Cloud AtlasCloud Atlas
Year: 2012
Rating: R
Length: 172 minutes / 2.87 hours

When it comes to a specific character who is seen during different parts of their life, the standard way to show this growth is via different actors playing the same character. This has been done in many movies, including the 2016 Best Picture, Moonlight. Sometimes, a single actor may play the same character throughout the lifecycle, like Brad Pitt did in The Curious Case of Benjamin Button (2008). However, when it comes to portraying the same character archetype over centuries, the same actor can be employed to show the link between the timelines. During the silent era, Buster Keaton did this in Three Ages (1923), mostly because he was the star of the film. In a more modern context, Cloud Atlas (2012) chooses to use the same set of all-star actors in multiple roles throughout multiple timelines as an artistic technique to show the interconnectedness of the characters.

While most of the members of the ensemble cast of Cloud Atlas only have one segment where they’re the lead character, they do appear in most segments. The timeline starts with Adam Ewing (Jim Sturgess), an abolitionist from 1849 who wrote a journal during his near-death experience. Robert Frobisher (Ben Whishaw) read this journal while composing “The Cloud Atlas Sextet” for the elderly Vyvyan Ayrs (Jim Broadbent). Luisa Rey (Halle Berry) found this piece of music in a record store in 1973 before surviving an assassination attempt due to the exposé she was writing. Timothy Cavendish (Jim Broadbent) would eventually read the novelization of these events in 2012, which would inspire him to write his own story. Sonmi-451 (Doona Bae) would be inspired by the movie version of this book in 2144, starting a revolution in the process. Finally, Zachry (Tom Hanks) lives in a post-apocalyptic 2321 created by the revolution.

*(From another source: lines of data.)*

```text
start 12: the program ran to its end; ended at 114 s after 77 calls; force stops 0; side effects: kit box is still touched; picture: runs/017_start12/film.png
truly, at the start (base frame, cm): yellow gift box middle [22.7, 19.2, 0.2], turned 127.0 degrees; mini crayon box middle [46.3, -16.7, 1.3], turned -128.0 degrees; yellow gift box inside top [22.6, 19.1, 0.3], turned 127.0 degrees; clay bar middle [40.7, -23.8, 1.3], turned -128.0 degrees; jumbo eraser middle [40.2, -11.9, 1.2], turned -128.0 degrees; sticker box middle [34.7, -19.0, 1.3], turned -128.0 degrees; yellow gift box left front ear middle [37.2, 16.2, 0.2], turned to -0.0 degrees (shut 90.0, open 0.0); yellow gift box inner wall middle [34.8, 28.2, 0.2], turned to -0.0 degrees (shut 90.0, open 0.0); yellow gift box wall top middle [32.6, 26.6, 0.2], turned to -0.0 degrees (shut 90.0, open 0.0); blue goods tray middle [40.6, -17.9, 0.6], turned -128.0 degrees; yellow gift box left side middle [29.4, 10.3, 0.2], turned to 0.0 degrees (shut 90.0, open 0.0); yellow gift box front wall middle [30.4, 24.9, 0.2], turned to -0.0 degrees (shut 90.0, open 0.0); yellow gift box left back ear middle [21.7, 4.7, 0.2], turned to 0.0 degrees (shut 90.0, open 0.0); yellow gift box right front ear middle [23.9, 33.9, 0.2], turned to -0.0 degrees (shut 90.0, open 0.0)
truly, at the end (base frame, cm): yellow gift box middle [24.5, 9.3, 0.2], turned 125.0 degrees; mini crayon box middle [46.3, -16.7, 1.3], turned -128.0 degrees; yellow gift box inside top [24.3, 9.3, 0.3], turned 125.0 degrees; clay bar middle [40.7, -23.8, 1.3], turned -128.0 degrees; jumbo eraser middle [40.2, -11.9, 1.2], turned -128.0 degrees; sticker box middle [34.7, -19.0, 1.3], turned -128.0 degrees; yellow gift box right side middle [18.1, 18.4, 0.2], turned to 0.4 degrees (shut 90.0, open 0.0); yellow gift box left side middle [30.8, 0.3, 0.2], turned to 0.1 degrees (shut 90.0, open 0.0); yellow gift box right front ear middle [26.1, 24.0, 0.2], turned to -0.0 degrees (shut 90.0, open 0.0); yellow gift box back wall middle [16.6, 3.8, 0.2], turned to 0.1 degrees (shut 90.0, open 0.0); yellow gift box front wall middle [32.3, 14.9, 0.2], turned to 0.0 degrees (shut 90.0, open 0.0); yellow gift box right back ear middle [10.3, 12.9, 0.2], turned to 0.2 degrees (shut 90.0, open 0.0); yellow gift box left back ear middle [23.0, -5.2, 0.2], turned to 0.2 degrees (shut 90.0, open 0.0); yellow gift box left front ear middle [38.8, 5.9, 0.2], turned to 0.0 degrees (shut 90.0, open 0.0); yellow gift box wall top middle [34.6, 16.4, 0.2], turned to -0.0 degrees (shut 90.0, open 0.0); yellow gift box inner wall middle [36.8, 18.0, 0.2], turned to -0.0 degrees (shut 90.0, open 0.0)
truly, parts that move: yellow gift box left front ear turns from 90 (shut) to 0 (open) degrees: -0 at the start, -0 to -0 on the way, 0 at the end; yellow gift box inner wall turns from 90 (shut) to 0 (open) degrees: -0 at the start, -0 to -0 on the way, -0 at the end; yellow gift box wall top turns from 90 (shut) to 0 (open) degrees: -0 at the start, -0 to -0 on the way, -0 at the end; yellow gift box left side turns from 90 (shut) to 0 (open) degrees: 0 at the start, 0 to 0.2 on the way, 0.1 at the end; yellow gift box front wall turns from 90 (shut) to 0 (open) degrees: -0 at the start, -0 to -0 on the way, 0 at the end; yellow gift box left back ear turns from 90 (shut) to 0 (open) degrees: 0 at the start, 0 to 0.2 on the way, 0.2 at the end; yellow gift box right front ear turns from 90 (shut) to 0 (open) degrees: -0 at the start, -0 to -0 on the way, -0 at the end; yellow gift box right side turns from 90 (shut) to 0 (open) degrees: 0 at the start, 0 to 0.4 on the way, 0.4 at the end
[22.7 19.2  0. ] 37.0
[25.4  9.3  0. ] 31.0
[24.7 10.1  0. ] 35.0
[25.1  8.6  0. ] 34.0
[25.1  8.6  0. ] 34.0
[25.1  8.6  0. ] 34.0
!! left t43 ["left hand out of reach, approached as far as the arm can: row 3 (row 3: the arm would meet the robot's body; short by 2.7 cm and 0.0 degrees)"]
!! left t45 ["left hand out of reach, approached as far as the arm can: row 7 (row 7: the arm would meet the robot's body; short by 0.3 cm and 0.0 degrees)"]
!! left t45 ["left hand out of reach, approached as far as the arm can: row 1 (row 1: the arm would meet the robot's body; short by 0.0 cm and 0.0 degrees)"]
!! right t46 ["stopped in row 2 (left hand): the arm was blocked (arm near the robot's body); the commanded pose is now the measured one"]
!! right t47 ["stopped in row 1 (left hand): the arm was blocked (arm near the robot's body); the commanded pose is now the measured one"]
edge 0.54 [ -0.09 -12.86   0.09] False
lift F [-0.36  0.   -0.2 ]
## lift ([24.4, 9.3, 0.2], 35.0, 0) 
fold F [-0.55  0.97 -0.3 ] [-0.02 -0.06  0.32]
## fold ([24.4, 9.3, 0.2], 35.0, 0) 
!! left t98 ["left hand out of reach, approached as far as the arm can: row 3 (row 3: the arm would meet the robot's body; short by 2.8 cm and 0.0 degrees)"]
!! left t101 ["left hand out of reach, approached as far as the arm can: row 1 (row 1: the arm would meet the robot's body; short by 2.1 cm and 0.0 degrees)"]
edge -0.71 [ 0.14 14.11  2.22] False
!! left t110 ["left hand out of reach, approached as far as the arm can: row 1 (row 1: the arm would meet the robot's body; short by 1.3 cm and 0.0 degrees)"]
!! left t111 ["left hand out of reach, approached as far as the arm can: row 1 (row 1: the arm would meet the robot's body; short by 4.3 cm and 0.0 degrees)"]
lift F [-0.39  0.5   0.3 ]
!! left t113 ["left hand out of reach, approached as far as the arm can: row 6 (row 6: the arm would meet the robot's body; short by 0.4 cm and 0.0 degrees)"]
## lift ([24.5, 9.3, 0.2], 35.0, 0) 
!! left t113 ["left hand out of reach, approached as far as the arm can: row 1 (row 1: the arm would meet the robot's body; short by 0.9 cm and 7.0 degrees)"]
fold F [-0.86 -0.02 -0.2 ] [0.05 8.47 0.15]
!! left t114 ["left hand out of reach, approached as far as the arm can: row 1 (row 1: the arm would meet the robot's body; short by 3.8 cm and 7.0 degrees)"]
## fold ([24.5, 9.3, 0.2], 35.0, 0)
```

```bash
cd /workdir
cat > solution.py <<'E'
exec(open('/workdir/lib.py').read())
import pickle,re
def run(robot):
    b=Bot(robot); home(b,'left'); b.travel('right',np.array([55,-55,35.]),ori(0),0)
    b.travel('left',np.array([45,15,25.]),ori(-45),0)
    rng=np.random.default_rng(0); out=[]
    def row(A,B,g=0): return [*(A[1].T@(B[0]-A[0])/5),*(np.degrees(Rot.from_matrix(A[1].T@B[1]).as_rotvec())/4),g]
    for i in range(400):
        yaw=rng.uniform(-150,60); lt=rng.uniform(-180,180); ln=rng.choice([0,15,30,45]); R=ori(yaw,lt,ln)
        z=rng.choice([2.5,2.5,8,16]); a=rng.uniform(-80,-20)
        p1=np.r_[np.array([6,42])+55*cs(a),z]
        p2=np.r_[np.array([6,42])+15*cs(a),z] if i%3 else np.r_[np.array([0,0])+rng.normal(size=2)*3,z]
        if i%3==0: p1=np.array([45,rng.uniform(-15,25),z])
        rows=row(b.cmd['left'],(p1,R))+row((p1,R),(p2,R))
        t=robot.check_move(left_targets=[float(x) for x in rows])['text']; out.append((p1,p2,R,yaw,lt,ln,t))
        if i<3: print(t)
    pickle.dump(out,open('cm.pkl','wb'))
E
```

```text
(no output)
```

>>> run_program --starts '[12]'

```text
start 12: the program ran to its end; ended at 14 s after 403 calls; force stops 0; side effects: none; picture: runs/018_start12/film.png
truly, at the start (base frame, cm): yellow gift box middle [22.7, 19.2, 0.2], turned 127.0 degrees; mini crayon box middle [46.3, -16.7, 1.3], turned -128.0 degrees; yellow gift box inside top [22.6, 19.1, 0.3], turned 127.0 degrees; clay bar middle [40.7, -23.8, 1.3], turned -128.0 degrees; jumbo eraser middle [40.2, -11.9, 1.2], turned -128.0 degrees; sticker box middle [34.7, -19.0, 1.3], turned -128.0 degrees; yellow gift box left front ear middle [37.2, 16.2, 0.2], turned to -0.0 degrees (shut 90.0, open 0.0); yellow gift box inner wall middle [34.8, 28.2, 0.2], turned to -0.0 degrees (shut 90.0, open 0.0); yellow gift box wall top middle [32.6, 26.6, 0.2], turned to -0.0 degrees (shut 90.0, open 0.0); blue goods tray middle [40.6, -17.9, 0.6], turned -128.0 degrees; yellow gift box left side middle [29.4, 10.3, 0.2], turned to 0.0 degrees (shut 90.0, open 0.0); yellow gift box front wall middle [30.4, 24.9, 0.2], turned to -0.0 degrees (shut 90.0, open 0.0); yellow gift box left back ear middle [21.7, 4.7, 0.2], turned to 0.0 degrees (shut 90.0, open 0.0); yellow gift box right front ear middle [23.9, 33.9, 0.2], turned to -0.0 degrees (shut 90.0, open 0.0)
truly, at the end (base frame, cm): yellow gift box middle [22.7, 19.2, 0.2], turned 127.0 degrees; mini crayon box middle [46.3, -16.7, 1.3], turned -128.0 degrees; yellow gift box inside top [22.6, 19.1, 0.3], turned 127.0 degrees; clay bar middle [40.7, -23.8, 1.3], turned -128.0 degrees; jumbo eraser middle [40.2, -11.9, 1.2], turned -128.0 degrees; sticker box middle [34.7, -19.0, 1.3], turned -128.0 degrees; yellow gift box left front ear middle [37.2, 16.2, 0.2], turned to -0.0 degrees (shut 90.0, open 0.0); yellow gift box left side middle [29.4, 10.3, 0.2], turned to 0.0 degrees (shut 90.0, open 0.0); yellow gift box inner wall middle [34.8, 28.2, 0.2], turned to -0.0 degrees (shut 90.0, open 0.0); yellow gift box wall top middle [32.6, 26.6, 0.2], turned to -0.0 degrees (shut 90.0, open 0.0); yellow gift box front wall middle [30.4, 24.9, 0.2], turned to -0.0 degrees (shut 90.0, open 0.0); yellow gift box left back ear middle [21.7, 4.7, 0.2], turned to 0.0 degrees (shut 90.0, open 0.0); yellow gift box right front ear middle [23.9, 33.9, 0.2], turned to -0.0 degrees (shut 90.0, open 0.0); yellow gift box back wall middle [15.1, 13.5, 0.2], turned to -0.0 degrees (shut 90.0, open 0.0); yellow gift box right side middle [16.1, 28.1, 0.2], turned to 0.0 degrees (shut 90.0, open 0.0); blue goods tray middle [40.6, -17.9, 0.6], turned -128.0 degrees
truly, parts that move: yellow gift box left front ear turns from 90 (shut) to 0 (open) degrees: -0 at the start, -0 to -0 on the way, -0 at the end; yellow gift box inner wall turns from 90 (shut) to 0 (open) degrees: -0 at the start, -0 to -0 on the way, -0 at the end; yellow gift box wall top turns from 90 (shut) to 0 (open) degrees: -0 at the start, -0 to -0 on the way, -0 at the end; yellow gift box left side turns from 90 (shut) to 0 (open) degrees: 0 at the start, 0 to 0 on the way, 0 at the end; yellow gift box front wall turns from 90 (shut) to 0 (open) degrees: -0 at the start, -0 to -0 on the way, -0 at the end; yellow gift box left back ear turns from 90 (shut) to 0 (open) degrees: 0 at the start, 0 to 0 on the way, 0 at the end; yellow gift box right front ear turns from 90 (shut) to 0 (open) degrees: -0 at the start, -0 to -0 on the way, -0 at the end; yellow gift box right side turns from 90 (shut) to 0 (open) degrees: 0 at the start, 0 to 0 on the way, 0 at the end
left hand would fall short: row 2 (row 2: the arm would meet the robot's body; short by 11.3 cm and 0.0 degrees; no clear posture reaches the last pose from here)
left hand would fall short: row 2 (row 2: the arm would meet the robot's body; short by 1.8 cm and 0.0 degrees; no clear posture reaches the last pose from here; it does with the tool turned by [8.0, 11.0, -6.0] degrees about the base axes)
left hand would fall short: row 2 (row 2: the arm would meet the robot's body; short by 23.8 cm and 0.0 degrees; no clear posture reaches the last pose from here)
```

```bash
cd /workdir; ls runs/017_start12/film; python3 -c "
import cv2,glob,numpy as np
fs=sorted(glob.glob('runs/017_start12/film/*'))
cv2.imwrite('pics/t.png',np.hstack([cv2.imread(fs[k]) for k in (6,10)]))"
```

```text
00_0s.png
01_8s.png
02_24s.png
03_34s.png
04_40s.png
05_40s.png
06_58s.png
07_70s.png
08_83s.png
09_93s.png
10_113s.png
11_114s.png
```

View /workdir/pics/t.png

Life of BrianLife of Brian
Year: 1979
Rating: R
Length: 94 minutes / 1.57 hours

Years after I saw Dr. Strangelove (1964), I came to the realization that three different characters in the film were portrayed by Peter Sellers. The acting was so superb, I hadn’t even noticed they were all the same actor. In general, comedies are more likely to use a small group of actors in multiple roles, especially if they’re known for short comedy sketches on television. Sure, you can have a small set of actors portray multiple characters through their voices, like in The Simpsons Movie (2007), but when it comes to live-action films, the guys from Monty Python are the de facto comedy group when it comes to multiple roles for individual actors. This is likely due to their success in the realm of sketch comedy. Even though there is a narrative thread that runs through movies like Monty Python and the Holy Grail (1975) and Life of Brian (1979), they’re essentially just a series of sketches.

Living life in parallel to that of Jesus Christ (Kenneth Colley), Brian Cohen (Graham Chapman) was born just one door down from the stable where Jesus was born. Years later, he would attend the Sermon on the Mount and become inspired to join the People’s Front of Judea to stand up against the Romans’ rule. Through his exploits, he tries to blend into a crowd by pretending to be a prophet, repeating some of Jesus’ teachings in his own words. This leads to Brian developing a devoted following which eventually takes everything he says as a lesson or parable. Even random events are seen as miracles in their eyes. After finally escaping his following, he is captured by Roman guards and brought before Pontius Pilate (Michael Palin). Pilate offers to release a prisoner, and Brian’s name is offered, but someone else claiming to be him is released while he is crucified.